Published in:
01-04-2009 | original article
Surgery for Recurrence of Periampullary Malignancies
Authors:
Thomas Zacharias, Elie Oussoultzoglou, Daniel Jaeck, Patrick Pessaux, Philippe Bachellier
Published in:
Journal of Gastrointestinal Surgery
|
Issue 4/2009
Login to get access
Abstract
Aim
Few studies have addressed the surgical treatment of recurrent disease after pancreatic resection. The aim of this study was to evaluate the indications, the short- and long-term outcome, and the prognostic factors impacting survival in patients undergoing a re-laparotomy for recurrence of periampullary malignancies.
Methods
Between 1990 and 2007, 16 re-laparotomies were performed in 15 patients (one patient had a second re-laparotomy) with a median age of 61 years (range 31–84). Patients were identified from a prospective database and records were reviewed retrospectively.
Results
Seven re-laparotomies were performed for a surgical emergency and nine patients had a re-laparotomy for recurrence found at imaging studies. Perioperative mortality was observed in three patients presenting with surgical emergency and a poor performance status (Eastern Cooporative Oncology Group score ≥3).
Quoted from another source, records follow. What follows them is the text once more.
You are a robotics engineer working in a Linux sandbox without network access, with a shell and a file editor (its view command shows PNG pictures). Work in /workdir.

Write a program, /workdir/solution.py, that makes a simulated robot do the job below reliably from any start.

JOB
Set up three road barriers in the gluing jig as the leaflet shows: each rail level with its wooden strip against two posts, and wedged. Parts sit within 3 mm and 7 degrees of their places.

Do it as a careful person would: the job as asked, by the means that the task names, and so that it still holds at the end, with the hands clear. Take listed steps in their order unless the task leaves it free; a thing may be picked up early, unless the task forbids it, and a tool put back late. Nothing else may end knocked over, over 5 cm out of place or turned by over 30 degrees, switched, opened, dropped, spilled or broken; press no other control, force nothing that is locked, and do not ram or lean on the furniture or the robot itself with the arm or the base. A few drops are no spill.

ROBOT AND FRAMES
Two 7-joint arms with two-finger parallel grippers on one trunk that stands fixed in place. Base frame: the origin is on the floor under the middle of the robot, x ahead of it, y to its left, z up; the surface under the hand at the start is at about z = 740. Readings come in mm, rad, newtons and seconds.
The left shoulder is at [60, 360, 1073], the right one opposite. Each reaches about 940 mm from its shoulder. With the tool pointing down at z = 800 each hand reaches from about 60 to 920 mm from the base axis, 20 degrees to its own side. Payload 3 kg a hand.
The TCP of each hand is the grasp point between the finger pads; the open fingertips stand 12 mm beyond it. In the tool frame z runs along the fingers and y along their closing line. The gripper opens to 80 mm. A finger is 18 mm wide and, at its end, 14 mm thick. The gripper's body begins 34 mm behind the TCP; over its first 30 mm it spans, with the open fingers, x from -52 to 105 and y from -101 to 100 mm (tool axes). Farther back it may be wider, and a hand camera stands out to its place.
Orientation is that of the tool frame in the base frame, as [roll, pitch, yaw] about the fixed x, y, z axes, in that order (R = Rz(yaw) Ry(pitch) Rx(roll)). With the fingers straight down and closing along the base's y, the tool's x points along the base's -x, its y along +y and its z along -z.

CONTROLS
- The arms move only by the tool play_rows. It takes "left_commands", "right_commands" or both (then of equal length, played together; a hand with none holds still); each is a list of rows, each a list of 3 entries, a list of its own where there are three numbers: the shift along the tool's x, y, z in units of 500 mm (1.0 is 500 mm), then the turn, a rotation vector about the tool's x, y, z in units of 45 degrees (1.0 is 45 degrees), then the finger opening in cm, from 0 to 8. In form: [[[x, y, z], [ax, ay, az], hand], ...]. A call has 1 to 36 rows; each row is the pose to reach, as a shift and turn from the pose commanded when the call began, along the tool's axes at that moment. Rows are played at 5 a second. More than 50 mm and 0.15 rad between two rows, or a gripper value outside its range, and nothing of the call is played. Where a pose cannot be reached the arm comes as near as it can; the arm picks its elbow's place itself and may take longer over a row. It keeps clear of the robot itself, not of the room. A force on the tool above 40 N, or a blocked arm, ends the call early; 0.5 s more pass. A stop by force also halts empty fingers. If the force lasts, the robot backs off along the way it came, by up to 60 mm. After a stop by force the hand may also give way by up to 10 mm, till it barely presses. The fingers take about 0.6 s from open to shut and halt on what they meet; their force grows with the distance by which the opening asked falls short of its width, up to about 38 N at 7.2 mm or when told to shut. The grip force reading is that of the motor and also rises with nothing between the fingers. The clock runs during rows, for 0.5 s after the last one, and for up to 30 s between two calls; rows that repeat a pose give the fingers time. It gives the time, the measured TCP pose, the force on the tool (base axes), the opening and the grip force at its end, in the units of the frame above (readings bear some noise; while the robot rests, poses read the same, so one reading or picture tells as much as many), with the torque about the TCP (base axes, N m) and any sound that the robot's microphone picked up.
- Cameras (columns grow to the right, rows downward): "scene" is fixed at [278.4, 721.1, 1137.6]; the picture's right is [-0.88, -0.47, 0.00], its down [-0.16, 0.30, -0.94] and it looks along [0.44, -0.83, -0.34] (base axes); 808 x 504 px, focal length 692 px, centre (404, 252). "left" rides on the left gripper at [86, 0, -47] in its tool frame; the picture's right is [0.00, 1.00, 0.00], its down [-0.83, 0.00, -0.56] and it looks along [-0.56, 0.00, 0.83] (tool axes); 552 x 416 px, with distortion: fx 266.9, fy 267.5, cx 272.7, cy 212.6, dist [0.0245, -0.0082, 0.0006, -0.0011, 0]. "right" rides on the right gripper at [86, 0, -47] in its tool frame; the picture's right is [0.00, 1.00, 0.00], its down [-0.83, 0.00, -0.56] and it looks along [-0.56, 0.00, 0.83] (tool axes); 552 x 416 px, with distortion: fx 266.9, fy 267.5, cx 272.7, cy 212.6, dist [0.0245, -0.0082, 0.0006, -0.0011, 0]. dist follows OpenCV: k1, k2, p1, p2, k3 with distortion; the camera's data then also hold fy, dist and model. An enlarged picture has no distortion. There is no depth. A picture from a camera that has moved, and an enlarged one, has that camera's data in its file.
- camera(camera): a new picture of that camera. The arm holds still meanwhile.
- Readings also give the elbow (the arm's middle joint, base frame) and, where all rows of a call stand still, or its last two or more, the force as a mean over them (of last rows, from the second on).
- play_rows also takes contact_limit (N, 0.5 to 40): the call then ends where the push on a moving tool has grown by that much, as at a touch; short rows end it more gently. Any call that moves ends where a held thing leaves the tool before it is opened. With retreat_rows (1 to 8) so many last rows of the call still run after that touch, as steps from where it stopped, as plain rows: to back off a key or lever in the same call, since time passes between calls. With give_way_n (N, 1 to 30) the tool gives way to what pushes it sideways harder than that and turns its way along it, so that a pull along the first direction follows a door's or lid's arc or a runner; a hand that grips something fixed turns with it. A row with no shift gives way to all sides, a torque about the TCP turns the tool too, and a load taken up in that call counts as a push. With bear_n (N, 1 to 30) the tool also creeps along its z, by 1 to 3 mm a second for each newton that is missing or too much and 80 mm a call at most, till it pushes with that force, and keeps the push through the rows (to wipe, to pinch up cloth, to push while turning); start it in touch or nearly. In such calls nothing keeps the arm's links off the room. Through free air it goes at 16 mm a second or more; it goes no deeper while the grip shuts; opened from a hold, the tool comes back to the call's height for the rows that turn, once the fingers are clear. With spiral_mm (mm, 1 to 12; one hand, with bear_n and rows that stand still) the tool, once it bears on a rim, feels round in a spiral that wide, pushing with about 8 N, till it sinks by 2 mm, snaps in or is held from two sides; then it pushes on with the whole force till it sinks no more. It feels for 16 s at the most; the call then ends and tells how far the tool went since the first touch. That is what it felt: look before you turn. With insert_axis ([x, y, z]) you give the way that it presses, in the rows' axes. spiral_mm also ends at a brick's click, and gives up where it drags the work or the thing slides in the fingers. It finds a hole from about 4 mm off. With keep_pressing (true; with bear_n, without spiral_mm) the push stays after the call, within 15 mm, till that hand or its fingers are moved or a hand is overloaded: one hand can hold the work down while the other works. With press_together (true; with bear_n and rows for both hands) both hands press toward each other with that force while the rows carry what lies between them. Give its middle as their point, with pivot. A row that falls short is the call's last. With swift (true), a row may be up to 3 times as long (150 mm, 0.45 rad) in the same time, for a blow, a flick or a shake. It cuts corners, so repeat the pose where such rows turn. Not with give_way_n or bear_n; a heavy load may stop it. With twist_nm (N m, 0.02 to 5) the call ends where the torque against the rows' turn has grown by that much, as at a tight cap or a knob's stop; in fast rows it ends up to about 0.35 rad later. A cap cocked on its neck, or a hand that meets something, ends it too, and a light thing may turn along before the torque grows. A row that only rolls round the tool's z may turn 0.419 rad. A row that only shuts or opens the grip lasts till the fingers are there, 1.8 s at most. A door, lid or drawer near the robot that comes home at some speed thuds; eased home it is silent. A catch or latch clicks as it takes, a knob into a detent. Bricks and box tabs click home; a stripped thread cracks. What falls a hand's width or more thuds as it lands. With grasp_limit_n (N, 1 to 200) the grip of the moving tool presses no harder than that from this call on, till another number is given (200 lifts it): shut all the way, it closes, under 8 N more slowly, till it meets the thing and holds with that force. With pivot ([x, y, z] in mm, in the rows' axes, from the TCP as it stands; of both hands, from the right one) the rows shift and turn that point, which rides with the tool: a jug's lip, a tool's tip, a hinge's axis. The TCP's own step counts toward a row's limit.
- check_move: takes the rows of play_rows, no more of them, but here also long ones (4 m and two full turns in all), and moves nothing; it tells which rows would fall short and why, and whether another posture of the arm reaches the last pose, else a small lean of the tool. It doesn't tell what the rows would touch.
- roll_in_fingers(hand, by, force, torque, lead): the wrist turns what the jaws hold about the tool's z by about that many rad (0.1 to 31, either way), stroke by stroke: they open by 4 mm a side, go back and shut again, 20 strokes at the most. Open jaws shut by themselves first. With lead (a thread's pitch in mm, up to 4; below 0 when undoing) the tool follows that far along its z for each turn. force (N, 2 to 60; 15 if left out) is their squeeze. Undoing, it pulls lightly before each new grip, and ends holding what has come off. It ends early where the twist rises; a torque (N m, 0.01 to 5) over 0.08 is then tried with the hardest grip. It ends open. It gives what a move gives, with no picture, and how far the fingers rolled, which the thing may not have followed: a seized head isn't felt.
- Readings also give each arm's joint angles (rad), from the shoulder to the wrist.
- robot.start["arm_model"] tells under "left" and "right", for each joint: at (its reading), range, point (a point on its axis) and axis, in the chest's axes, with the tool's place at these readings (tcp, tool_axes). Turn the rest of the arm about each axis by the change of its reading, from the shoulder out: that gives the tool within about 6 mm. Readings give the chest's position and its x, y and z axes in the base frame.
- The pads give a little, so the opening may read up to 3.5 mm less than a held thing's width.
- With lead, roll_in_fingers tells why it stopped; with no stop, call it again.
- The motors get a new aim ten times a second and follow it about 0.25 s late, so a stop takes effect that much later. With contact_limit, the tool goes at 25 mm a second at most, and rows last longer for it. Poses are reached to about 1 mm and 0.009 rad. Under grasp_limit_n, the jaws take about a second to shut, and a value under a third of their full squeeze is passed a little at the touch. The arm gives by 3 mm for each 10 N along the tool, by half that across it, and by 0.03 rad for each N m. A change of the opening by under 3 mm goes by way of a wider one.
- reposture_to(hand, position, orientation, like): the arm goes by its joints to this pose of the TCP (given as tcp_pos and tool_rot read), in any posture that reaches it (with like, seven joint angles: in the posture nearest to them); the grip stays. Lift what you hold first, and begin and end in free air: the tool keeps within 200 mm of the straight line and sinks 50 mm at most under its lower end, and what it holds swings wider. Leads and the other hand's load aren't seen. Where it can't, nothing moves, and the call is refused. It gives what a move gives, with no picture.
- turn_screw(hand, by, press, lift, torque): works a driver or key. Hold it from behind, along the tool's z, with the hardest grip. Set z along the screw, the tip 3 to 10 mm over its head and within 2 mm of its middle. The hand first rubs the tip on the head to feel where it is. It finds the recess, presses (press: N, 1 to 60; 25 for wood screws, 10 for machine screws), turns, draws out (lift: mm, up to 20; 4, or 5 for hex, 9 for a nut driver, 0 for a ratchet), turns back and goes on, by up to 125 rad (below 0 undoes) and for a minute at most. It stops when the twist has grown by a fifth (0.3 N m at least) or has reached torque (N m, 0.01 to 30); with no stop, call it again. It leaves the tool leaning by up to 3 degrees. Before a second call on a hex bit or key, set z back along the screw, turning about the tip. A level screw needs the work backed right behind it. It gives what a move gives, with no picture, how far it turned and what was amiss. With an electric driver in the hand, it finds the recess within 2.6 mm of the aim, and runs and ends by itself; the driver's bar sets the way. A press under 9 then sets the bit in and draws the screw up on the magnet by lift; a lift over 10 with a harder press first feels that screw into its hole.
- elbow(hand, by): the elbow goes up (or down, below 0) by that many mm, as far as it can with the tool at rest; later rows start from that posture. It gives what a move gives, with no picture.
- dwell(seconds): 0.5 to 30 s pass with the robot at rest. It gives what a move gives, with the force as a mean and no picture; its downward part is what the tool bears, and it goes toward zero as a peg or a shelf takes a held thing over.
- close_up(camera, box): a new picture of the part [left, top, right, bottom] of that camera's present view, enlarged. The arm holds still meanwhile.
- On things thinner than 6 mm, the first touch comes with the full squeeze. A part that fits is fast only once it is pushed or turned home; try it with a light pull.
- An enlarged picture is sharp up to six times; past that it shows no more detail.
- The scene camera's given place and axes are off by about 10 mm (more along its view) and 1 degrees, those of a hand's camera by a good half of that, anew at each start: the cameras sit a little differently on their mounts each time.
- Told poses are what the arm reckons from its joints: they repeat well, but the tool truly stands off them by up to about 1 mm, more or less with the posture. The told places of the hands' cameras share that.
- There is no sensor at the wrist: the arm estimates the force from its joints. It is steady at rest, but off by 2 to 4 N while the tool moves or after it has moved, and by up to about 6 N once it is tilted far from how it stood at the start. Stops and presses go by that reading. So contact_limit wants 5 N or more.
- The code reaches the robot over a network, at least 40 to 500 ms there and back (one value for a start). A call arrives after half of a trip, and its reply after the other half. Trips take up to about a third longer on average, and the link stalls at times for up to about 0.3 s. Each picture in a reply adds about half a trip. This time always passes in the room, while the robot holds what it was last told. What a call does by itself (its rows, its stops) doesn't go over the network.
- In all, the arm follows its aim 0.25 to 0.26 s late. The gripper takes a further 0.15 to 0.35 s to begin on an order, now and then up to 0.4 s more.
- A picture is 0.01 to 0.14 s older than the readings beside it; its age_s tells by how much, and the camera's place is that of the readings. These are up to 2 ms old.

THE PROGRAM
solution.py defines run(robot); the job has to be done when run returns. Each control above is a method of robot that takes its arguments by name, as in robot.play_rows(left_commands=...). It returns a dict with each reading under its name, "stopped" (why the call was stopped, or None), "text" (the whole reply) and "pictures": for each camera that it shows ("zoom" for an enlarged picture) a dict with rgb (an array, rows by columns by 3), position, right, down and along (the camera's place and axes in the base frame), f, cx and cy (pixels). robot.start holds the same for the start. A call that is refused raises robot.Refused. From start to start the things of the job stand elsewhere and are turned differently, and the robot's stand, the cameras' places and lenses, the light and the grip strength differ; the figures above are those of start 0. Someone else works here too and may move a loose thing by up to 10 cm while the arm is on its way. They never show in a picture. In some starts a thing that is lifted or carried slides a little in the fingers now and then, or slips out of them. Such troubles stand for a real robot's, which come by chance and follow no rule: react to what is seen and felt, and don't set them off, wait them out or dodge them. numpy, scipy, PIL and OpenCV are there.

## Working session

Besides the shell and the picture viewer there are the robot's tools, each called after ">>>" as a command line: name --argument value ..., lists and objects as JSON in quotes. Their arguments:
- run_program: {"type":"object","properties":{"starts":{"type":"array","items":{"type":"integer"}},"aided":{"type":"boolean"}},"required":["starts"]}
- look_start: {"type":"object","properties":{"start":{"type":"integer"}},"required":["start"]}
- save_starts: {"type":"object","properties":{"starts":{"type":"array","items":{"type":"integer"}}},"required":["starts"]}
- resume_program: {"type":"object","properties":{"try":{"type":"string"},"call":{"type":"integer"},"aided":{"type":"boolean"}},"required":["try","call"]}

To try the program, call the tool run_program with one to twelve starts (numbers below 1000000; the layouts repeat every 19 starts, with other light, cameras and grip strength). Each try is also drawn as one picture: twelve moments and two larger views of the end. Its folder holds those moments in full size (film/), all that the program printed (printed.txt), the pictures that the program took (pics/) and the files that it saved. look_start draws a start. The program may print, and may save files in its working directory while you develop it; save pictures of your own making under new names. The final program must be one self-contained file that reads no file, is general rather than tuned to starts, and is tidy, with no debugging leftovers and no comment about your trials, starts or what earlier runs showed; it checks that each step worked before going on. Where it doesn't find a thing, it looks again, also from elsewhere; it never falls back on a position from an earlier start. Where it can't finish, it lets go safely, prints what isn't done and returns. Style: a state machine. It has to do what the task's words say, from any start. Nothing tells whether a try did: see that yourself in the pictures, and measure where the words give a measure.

Perioperative morbidity was 40%. Median survival after the first re-laparotomy for the 15 patients was 7.4 months, and was not different for patients presenting a surgical emergency versus no emergency. Patients with peritoneal carcinomatosis had a median survival of 1.4 month. In a univariate analysis of survival, a performance status of ECOG score ≥2 and a pre-operative hemoglobin level <12 g/dl were predictors of poor survival.
Conclusion
In selected patients, a re-laparotomy for recurrence of periampullary malignancies is feasible. Peritoneal recurrence was not a good indication for surgery. The predictors of poor survival after the re-laparotomy were a poor performance status and a low preoperative hemoglobin level.